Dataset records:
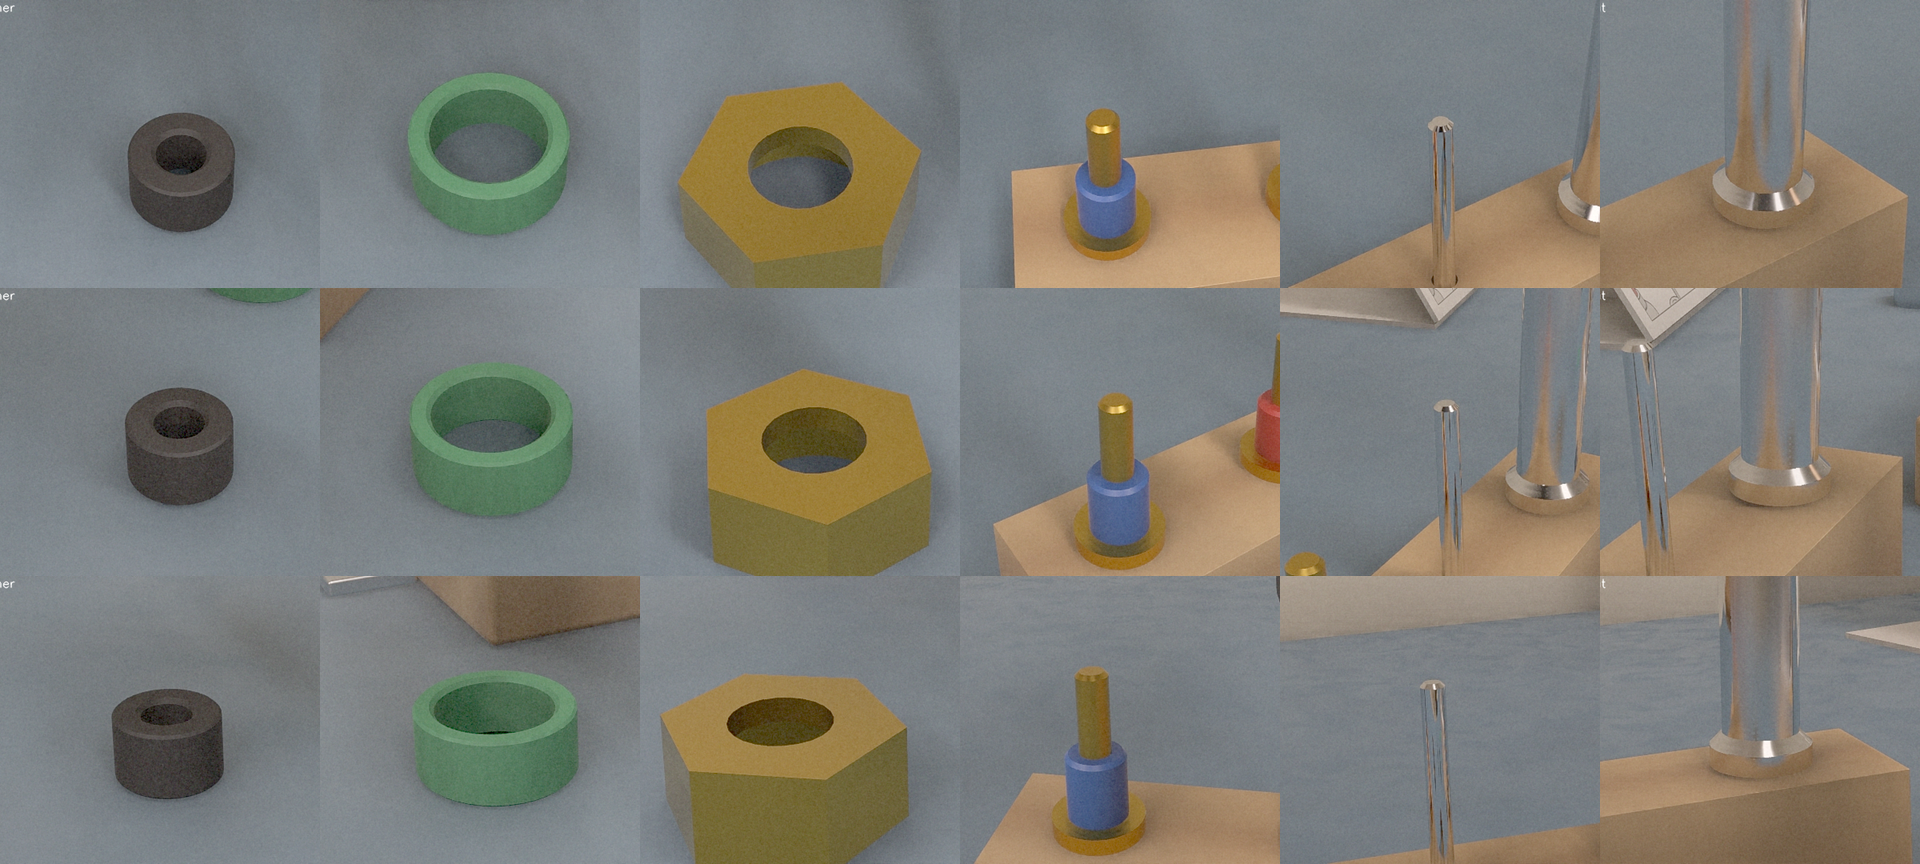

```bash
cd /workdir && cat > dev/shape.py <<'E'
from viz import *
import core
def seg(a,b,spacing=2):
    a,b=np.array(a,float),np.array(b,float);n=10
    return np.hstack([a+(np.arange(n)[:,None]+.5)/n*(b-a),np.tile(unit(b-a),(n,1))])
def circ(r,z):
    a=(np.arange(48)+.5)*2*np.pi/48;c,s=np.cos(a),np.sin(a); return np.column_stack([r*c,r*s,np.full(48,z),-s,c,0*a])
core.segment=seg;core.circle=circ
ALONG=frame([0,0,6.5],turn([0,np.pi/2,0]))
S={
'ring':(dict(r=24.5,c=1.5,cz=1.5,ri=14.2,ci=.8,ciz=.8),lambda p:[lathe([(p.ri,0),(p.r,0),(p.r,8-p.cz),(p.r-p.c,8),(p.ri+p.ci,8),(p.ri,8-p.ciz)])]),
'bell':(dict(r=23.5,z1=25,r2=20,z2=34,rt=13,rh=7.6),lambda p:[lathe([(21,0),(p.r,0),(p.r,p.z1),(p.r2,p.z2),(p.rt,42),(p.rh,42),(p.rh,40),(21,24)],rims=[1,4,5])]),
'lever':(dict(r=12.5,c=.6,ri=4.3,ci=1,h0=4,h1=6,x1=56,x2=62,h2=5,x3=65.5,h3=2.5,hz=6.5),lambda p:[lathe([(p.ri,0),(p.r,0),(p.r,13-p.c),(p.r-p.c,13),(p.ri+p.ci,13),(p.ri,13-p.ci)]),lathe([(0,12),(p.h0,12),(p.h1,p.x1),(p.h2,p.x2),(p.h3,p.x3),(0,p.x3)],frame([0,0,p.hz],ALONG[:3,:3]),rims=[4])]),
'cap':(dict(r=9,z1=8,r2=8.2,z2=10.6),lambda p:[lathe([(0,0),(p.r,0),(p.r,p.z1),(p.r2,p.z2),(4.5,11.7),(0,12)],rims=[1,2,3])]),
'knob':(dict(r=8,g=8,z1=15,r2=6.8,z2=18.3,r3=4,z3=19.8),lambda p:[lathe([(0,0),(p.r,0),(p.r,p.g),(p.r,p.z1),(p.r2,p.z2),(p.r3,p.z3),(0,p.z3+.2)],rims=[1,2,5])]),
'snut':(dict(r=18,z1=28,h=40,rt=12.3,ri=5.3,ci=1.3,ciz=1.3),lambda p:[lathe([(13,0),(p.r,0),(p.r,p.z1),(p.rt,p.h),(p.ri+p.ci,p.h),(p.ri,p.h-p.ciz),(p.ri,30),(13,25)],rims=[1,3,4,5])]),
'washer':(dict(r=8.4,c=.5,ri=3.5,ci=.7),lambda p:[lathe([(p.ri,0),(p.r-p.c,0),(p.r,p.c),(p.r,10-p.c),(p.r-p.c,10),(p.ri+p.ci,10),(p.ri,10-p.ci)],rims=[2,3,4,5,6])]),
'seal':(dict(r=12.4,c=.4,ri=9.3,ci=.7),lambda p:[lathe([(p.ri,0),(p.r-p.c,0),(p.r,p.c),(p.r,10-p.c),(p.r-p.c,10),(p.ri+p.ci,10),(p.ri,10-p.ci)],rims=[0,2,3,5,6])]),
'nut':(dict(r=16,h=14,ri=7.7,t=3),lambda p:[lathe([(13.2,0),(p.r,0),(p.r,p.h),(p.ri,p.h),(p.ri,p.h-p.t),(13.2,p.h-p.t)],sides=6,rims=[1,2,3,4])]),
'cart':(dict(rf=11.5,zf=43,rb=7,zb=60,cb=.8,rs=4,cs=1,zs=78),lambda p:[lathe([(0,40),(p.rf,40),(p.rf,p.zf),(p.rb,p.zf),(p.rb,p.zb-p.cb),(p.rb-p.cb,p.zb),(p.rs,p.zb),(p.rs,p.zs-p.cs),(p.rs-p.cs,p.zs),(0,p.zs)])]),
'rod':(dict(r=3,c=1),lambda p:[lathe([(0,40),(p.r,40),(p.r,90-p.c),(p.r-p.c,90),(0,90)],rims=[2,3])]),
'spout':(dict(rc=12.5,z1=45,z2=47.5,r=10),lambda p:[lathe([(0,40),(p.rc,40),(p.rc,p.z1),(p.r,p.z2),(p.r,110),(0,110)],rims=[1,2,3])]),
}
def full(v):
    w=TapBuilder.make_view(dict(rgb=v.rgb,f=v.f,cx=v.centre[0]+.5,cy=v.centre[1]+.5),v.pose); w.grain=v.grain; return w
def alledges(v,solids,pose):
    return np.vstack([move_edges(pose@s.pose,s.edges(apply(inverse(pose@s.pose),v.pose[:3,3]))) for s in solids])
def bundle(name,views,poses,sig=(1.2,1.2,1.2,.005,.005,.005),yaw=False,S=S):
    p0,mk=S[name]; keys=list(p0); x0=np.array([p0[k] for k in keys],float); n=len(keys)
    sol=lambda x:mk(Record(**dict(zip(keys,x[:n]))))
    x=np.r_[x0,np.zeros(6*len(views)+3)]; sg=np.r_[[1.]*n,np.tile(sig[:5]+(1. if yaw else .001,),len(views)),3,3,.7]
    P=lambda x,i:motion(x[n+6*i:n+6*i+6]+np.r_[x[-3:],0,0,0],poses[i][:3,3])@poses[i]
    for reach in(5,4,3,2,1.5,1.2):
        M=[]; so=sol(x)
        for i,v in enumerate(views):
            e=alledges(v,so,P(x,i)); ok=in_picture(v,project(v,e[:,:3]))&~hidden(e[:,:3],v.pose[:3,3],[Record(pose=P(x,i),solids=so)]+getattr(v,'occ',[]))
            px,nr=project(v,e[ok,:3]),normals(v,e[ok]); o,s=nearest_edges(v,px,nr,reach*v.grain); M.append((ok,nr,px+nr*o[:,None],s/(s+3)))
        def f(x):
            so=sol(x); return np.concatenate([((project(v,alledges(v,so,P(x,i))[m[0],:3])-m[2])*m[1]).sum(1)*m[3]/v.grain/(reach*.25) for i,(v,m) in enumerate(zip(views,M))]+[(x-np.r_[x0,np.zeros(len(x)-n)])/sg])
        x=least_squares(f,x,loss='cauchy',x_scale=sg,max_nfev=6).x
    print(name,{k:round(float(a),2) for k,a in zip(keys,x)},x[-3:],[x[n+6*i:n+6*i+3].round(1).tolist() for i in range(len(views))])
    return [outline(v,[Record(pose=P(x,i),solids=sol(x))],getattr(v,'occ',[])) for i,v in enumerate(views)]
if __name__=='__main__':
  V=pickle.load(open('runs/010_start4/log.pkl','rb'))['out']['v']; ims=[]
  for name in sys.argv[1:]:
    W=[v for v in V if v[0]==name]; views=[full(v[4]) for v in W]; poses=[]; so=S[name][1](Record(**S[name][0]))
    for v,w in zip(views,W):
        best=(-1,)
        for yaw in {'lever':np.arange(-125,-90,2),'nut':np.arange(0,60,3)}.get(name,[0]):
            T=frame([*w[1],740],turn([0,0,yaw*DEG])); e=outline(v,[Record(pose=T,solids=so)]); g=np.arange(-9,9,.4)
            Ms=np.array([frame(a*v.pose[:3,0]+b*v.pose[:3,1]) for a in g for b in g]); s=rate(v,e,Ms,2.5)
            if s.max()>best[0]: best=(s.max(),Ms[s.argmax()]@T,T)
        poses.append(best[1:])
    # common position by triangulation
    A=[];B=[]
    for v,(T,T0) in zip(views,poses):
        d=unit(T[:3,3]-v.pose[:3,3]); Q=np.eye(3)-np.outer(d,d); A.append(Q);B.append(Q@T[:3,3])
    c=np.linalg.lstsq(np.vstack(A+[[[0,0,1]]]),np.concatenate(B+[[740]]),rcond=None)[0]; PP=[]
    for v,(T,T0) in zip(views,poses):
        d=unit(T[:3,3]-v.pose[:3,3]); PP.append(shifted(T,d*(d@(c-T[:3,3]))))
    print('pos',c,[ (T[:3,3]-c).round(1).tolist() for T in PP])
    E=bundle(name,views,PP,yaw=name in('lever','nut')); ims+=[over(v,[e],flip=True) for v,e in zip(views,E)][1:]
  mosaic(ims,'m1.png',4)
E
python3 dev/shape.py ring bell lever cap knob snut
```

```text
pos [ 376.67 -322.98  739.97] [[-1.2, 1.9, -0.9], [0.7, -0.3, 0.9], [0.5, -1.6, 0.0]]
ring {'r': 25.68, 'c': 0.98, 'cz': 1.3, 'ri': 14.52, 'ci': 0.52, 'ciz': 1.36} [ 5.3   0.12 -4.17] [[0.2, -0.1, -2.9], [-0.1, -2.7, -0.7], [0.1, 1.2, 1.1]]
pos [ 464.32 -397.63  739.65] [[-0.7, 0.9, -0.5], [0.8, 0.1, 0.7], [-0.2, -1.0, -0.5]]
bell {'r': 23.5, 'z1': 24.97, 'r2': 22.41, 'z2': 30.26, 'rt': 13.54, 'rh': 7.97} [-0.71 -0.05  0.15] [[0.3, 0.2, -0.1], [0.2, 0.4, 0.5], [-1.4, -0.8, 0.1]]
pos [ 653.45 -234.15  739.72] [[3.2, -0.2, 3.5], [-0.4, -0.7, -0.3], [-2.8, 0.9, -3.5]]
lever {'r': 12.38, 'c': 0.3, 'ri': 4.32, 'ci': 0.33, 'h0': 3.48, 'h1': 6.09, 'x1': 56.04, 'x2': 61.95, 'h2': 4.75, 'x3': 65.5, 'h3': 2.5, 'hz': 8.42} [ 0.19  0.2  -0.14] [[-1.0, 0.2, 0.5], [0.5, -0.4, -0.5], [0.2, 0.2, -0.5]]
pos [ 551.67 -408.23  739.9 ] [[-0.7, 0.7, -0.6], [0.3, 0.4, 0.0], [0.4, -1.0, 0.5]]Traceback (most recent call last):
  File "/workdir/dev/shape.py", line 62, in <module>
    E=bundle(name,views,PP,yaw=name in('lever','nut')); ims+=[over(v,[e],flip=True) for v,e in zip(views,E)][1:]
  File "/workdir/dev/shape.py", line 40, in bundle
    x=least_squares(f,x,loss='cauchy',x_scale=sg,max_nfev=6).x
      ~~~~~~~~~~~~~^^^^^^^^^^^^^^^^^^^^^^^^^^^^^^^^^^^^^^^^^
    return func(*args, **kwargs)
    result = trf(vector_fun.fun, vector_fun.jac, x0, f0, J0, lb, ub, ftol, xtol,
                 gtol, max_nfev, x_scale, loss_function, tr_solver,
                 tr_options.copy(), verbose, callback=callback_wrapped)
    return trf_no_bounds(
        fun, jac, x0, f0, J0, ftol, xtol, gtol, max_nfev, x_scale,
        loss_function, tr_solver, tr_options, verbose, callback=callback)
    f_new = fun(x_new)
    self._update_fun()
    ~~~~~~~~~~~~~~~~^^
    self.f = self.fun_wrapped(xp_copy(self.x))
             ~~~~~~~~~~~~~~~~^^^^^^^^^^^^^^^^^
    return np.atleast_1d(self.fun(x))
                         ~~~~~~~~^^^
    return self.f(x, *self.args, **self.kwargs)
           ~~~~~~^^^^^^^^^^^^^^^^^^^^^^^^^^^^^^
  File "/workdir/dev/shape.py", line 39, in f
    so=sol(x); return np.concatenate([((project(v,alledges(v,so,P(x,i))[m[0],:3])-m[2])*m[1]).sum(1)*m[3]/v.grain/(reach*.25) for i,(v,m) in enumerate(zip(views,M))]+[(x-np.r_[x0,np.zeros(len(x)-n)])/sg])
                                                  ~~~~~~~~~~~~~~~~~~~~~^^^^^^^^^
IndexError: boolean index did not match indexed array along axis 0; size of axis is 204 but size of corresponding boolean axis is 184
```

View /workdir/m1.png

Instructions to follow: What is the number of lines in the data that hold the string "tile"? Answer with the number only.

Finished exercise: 2